Zed then led me to the ICU. We watched Ara through the glass window. Seeing that many drips on the IV stand, including the blood bag, I got frightened that something may happen to her. Not only those IV bottles but also those flickering numbers from the screens of tiny machines and the digital tracing of Ara’s heartbeats on the monitor.
And while I was sniffing in my tears, the doctor came out. She smiled -- perhaps because she still remembered that I was the one who cried by Ara’s side when she did that vaginal exploration in the room.
“Ara is stable already. I just want her to be closely monitored. So you may take a rest for now. The nurses will inform you if ever they need something.”
I heaved out a sigh, relieved that Ara had already survived the critical stage. And because I was already too exhausted, I decided to drop by the nursery before going out.
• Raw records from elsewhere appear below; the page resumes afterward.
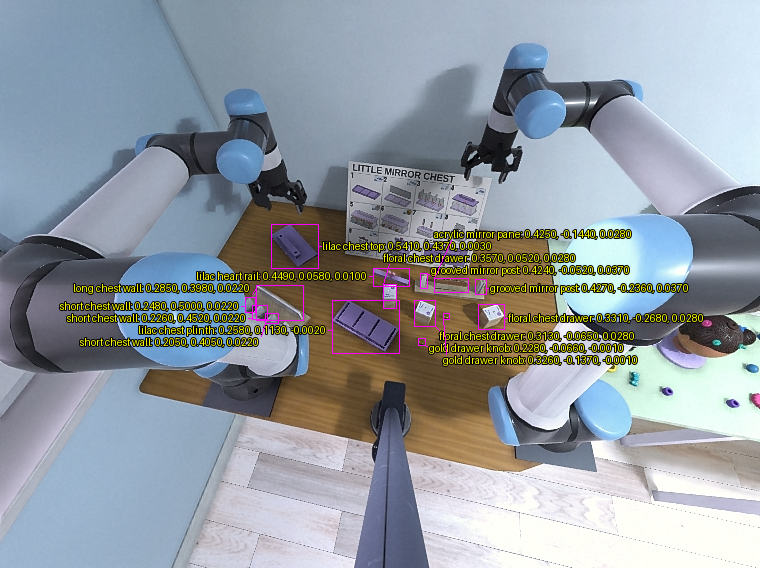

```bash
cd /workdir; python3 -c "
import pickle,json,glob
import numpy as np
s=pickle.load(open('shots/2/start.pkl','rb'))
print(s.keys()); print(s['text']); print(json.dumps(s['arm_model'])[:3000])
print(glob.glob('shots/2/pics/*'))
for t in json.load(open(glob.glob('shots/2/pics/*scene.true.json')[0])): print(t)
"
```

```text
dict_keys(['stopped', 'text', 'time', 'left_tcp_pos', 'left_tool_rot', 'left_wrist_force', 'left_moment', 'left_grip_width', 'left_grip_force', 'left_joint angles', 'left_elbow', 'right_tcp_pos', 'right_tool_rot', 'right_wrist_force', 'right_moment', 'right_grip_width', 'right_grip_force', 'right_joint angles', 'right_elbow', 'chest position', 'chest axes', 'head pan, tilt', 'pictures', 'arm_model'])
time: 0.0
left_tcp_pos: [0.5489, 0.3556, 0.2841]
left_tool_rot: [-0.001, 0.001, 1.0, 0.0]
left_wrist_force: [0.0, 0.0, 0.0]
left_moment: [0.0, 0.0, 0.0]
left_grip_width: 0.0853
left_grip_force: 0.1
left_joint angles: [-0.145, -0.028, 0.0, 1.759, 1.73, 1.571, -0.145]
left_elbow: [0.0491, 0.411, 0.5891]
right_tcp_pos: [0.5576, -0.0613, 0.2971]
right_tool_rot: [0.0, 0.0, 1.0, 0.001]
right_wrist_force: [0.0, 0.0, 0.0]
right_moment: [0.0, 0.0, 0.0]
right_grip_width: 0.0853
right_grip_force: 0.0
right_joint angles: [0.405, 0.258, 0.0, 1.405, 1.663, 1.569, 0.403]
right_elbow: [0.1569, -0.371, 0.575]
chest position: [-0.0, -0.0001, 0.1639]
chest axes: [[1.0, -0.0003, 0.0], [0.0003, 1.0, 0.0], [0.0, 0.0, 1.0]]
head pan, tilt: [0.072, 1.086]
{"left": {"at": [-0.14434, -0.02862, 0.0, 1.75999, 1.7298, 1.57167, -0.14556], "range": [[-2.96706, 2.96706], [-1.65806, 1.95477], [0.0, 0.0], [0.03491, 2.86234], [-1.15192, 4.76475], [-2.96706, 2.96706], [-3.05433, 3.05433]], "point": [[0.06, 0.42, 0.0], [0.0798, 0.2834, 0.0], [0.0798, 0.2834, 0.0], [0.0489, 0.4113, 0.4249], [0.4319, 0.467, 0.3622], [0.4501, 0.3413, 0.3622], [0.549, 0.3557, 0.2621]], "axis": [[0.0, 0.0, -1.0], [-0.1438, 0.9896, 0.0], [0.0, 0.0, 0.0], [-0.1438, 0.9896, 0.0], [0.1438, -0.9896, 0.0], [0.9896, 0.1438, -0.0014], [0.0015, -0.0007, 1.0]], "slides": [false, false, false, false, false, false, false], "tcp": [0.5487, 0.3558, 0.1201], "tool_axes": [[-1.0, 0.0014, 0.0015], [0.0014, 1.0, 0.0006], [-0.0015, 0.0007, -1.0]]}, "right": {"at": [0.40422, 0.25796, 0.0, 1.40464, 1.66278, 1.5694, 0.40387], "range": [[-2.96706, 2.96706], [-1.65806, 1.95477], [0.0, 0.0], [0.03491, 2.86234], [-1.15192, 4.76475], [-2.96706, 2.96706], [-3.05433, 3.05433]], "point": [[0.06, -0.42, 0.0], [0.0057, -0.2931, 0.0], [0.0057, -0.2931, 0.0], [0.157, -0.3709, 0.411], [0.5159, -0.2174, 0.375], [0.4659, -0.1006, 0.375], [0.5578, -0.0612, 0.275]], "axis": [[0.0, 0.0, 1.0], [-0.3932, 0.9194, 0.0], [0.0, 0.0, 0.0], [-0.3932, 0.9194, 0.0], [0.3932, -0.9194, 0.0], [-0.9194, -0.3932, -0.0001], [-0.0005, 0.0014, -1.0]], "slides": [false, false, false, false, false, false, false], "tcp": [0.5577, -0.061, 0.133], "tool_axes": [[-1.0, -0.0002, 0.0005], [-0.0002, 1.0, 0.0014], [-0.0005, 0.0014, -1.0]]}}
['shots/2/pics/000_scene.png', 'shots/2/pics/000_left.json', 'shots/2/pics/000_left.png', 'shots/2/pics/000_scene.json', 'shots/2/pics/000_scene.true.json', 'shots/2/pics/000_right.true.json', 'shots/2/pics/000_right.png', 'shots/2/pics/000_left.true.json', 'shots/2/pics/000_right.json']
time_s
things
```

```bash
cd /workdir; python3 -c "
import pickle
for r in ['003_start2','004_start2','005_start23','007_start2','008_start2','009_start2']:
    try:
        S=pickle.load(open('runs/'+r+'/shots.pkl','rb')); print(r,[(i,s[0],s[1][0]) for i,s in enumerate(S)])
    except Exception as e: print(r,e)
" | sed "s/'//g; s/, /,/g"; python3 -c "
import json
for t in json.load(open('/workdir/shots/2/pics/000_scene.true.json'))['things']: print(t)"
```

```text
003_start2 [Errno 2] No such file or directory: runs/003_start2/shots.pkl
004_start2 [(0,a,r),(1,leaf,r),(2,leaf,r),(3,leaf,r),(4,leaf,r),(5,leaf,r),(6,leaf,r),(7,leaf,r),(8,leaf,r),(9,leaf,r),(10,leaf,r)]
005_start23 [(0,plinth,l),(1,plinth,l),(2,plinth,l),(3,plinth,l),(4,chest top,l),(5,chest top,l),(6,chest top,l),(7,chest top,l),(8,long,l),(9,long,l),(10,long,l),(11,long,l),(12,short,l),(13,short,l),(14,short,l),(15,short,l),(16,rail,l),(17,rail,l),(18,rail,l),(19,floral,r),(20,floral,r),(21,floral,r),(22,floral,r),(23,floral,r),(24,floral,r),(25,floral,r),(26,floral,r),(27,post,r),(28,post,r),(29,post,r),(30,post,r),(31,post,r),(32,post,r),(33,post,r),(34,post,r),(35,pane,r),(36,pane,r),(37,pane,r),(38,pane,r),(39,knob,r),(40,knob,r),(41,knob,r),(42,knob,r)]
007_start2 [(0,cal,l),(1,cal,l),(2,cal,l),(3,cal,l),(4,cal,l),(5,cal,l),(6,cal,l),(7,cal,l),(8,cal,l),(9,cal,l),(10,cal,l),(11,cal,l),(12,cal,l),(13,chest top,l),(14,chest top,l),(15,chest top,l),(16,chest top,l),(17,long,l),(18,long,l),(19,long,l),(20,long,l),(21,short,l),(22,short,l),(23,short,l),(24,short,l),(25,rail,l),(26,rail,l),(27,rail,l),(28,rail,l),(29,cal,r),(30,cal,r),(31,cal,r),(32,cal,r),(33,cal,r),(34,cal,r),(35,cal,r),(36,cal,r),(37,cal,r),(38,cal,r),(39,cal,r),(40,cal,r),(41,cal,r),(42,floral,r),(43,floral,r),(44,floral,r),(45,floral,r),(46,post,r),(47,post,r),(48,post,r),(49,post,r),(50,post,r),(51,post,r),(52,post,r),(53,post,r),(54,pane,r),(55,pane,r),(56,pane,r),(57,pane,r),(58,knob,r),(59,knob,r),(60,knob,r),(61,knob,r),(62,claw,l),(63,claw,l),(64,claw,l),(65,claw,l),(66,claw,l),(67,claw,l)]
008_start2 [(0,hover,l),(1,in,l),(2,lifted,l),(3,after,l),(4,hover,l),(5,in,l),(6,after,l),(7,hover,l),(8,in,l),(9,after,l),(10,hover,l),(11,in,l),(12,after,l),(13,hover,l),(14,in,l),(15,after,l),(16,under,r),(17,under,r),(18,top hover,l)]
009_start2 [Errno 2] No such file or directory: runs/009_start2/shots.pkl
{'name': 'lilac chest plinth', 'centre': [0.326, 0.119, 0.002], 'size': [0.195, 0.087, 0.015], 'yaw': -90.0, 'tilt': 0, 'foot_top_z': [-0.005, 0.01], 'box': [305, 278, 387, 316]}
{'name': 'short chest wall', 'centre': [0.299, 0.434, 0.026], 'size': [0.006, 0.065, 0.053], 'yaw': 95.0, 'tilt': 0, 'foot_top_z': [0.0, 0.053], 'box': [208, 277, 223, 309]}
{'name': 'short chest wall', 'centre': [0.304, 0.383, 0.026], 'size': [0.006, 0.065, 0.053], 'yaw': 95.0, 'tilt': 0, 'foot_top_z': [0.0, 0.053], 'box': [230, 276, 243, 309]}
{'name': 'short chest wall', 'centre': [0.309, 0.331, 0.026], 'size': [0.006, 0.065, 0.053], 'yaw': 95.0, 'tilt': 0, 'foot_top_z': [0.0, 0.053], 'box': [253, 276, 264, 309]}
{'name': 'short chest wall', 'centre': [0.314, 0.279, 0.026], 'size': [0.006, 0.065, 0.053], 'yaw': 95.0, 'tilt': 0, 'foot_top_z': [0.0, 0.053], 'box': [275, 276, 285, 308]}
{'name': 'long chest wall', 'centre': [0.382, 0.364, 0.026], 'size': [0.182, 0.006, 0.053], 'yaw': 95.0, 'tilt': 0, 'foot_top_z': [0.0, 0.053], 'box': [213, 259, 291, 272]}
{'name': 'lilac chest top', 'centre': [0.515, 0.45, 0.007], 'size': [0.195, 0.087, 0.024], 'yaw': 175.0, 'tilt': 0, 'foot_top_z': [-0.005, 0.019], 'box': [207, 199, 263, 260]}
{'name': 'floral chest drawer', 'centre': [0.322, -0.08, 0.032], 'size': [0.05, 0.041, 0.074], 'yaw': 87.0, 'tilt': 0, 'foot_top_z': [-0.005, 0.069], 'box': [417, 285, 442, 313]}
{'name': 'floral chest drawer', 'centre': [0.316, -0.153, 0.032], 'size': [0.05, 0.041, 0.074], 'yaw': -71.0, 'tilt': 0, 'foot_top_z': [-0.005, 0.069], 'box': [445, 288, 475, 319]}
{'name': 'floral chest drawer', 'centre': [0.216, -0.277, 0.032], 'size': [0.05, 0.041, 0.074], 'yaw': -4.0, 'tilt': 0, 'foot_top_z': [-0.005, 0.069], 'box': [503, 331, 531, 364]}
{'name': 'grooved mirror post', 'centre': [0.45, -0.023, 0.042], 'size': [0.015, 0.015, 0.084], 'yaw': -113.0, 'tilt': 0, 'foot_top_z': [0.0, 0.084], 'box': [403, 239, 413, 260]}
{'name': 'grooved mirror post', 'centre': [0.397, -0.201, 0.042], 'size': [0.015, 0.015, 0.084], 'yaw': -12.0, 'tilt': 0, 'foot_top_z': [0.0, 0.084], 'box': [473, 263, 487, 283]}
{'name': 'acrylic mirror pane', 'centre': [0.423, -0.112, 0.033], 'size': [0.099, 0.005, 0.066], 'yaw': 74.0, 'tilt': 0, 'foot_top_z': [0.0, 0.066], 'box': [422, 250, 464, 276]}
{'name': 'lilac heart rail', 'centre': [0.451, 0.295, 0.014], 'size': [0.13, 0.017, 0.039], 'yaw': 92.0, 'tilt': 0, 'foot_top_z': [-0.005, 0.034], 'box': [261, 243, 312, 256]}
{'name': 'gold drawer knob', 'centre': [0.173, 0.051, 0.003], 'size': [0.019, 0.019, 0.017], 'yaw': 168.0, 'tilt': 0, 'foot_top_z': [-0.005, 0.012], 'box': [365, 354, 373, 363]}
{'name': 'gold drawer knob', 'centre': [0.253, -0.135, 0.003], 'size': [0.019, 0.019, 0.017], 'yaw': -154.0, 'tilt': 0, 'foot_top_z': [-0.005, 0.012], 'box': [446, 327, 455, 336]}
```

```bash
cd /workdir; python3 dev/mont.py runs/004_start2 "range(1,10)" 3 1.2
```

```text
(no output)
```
We were still a few meters away from the nursery when I saw Tim talking to a woman in a white coat. She must be a pediatrician. We hurried towards them so I could ask about the baby’s status.
“He’s surprisingly fine. He even sucks well,” the doctor said. “But what I am worried about is that the mother refuses to see him.”
The pediatrician confirmed what Zed had told me earlier. I looked up subconsciously, and my eyes fell on Tim.
“I can’t trust that he will be fine under Maezy’s roof. And since Ara has entrusted him to you, I also believe he’ll be in good hands. But may I see him any time?” Tim may sound sure of what he said, but his tears were flowing endlessly. And I wondered why he hinted that he couldn’t trust Maezy.